2000 Trans America Athletic Conference baseball tournament
- Teams: 6
- Format: Double-elimination
- Finals site: Alexander Brest Field; Jacksonville, FL;
- Champions: Stetson (4th title)
- Winning coach: Pete Dunn (4th title)
- MVP: Jeff Christy (Stetson)

= 2000 Trans America Athletic Conference baseball tournament =

American college baseball tournament

The 2000 Trans America Athletic Conference baseball tournament was held at John Sessions Stadium at Alexander Brest Field on the campus of Jacksonville University in Jacksonville, Florida, from May 17 through 20. won its fourth tournament championship to earn the Trans America Athletic Conference's automatic bid to the 2000 NCAA Division I baseball tournament.

==Seeding==
The top six teams (based on conference results) from the conference earn invites to the tournament.

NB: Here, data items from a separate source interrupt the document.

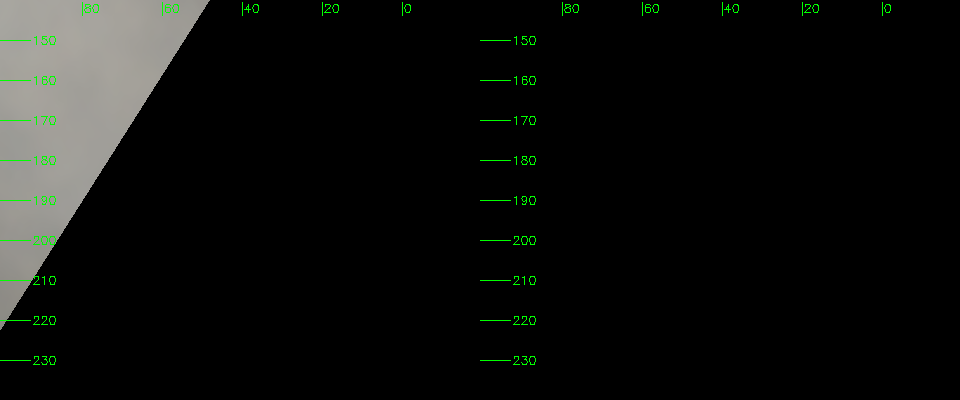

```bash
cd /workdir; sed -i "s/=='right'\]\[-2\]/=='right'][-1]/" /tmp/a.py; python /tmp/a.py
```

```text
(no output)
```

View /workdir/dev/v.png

| Team | W | L | PCT | GB | Seed |
|---|---|---|---|---|---|
| UCF | 22 | 5 | .815 | — | 1 |
| Florida Atlantic | 20 | 7 | .741 | 2 | 2 |
| Stetson | 20 | 7 | .741 | 2 | 3 |
| Jacksonville | 16 | 11 | .593 | 6 | 4 |
| Georgia State | 14 | 13 | .519 | 8 | 5 |
| Campbell | 12 | 15 | .444 | 10 | 6 |
| Troy State | 11 | 16 | .407 | 11 | — |
| Mercer | 8 | 19 | .296 | 14 | — |
| Jacksonville State | 6 | 21 | .222 | 16 | — |
| Samford | 6 | 21 | .222 | 16 | — |

==All-Tournament Team==
The following players were named to the All-Tournament Team.

| Pos | Name | Team |
| P | Jason Oglesby | Stetson |
| Lenny DiNardo | Stetson |
| C | Mike Fellman | Stetson |
| Jeff Davis | Campbell |
| IF | Jeff Huff | Campbell |
| Michael Nelson | Georgia State |
| Brooks Stephens | Stetson |
| OF | Frank Corr | Stetson |
| Jeff Christy | Stetson |
| DH | Andy Wilson | Stetson |
| Adam Hawes | Campbell |

===Tournament Most Valuable Player===
Jeff Christy was named Tournament Most Valuable Player. Christy was an outfielder for Stetson.